Em 4/12/06, o sr. governador do Estado envia à Assembléia Legislativa o PLC nš 79/2006, que transforma o Hospital das Clínicas (HC-FMUSP) em autarquia de regime especial, suplementando o quadro de pessoal do InCor "em função da grave crise econômico-financeira por que passa a Fundação Zerbini", como justifica o sr. secretário da Saúde.
Queremos chamar a atenção para a política de primo rico e primo pobre com que a Secretaria da Saúde, diferenciadamente, trata duas tradicionais instituições públicas de saúde pertencentes ao Estado, geograficamente próximas e integrando o chamado quarteirão público da saúde na avenida Dr. Arnaldo.
Em 1/12/2006, por ocasião do Dia Internacional de Luta contra a Aids, o corpo clínico do Emílio Ribas volta a se manifestar publicamente reclamando mudanças administrativas e melhorias nas condições de atendimento na instituição.
Vale lembrar que desde 2003 o Emílio Ribas vem se debatendo com problemas econômico-financeiros, administrativos e de modelo de administração. Naquele ano, o corpo clínico do IIER elaborou um relatório, apresentado ao secretário da Saúde, sr. Luiz Roberto Barradas Barata, contendo amplo diagnóstico institucional e propostas de mudanças com o objetivo de transformar o atual modelo e criar mecanismos mais rápidos e eficientes de gestão.
São problemas crônicos que, aliados à falta de recursos e à centralização administrativa excessiva, levam à deterioração da relação do corpo clínico com a direção, das condições de trabalho e de atendimento.
Contribui para isso a falta de diálogo por parte do gestor estadual, que, diferentemente da solução encontrada para o InCor, nunca teve uma só palavra sobre o papel do IIER na política estadual de saúde. Todas as ações relativas ao IIER, se é que existem, são definidas de fora para dentro, de forma extremamente centralizada e sem a menor participação do corpo clínico do hospital.
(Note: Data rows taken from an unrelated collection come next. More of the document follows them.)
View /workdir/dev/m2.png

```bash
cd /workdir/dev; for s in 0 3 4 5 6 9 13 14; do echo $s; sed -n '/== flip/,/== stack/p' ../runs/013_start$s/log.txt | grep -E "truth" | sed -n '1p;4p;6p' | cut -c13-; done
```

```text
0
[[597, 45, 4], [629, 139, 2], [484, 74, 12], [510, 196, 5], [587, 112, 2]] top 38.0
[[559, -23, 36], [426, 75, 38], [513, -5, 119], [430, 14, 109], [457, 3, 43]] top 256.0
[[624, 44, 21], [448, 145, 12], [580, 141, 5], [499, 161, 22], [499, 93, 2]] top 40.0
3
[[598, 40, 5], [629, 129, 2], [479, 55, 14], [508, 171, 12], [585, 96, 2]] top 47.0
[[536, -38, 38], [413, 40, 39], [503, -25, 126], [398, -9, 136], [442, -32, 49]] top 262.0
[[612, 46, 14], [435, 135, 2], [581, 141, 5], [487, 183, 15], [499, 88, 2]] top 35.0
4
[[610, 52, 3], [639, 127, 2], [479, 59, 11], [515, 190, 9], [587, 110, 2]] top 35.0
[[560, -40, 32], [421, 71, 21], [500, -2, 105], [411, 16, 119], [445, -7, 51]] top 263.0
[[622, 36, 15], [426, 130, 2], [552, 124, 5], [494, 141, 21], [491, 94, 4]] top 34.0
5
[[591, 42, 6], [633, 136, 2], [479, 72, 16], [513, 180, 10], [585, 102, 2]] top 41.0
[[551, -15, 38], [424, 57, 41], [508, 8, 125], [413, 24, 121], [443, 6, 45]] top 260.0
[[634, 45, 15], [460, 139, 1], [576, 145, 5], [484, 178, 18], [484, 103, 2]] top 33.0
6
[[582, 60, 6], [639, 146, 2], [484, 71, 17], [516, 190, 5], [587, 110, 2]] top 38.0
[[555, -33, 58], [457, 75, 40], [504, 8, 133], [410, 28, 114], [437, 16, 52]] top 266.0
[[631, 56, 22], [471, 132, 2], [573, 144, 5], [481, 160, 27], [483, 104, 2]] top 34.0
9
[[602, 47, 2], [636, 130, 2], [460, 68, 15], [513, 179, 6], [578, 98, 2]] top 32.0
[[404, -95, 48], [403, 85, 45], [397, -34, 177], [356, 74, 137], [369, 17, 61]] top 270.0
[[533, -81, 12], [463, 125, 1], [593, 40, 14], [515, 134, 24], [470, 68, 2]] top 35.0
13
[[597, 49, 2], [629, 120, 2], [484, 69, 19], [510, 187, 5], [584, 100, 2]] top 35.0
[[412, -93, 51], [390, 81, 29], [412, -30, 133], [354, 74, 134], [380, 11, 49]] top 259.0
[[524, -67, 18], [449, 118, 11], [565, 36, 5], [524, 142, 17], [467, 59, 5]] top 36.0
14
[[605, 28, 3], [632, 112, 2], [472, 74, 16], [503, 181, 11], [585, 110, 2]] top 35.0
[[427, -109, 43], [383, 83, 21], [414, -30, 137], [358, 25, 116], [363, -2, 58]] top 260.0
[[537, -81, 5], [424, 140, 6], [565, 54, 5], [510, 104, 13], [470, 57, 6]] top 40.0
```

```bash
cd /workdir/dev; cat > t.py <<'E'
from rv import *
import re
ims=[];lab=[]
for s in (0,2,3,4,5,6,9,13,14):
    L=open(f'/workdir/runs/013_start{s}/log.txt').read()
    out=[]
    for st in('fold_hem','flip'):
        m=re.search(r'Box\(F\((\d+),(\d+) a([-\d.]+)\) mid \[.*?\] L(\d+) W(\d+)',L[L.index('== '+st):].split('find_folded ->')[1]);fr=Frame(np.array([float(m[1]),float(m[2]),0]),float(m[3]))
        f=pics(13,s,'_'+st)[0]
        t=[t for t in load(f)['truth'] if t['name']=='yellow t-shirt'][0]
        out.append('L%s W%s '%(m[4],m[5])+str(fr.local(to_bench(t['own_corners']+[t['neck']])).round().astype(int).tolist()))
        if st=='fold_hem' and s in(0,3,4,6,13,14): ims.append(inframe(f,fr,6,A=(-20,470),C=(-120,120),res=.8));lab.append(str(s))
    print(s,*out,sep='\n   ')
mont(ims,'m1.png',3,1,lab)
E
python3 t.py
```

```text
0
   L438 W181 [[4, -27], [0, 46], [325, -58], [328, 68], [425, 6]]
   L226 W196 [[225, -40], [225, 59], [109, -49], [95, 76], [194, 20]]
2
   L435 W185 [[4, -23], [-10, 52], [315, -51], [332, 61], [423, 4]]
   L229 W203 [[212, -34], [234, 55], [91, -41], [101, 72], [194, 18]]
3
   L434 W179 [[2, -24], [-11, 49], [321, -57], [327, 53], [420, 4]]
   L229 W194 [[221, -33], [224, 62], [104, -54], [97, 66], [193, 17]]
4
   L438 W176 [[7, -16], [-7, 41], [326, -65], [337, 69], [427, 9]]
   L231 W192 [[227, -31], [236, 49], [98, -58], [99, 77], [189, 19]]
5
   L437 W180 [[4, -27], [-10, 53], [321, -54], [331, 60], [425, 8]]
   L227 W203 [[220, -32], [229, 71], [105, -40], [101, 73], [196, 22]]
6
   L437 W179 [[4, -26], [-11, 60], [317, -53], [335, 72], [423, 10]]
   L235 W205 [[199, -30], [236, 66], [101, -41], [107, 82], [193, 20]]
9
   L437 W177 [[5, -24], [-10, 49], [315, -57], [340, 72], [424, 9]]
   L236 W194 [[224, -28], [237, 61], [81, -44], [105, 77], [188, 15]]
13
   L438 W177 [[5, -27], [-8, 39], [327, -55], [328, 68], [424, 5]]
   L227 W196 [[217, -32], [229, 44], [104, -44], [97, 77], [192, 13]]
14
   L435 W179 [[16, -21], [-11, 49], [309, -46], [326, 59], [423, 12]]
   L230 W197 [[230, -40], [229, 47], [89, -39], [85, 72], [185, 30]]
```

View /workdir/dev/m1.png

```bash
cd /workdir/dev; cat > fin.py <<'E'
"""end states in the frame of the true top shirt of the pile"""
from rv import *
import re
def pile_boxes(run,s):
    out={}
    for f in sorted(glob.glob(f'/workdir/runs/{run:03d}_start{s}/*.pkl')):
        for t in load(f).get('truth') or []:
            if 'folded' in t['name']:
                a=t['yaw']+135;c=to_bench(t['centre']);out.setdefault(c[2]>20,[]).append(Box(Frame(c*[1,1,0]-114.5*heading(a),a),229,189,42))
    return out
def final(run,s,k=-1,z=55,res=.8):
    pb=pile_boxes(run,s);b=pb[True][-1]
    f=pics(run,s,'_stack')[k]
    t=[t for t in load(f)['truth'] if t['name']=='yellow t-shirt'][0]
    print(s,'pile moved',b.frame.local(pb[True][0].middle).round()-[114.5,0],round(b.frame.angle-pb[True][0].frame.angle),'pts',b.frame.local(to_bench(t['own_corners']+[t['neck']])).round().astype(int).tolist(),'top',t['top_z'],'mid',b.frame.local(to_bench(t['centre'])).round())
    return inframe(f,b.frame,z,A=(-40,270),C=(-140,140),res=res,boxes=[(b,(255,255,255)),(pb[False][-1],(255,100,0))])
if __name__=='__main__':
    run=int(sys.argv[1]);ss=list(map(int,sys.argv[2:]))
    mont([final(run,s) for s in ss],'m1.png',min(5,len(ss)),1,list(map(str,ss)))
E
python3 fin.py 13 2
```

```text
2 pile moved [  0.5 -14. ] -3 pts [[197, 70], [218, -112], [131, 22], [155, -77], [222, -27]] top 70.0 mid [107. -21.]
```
São exemplos a tentativa de incorporação do IIER na malfadada Agência de Controle de Doenças e Promoção de Saúde e, em seguida, a desvinculação do IIER da Coordenação dos Institutos de Pesquisas (CIP), descaracterizando o IIER como hospital de referência, ensino, pesquisa e assistência de média e alta complexidade em doenças infecciosas.
Lamentamos que, como no passado, ainda ocorram redução de valores orçamentários e grande variabilidade de recursos ano a ano, que são insuficientes para atender as metas e atividades estabelecidas na proposta orçamentária e para a manutenção e a ampliação dos serviços e equipamentos.
É importante que haja a garantia de uma maior dotação orçamentária para o IIER e que o corpo clínico possa participar da sua elaboração e da definição de suas prioridades.
O resgate histórico do papel do IIER no campo da saúde pública e das doenças infecciosas em nosso país é o maior legado institucional, e sua valorização pelas autoridades públicas de saúde estadual e federal, um compromisso com a população.
Nesse sentido, à semelhança do que ocorreu com o InCor, seria importante que o novo governo do Estado, por meio da Secretaria da Saúde, estabelecesse, de imediato, um fórum de discussão ou grupo de trabalho para, com o corpo clínico e a direção do IIER, elaborar uma proposta de novo modelo administrativo para o Instituto de Infectologia Emílio Ribas, com maior autonomia administrativa e financeira.

CARLOS FREDERICO DANTAS ANJOS , 51, é diretor clínico do Instituto de Infectologia Emílio Ribas.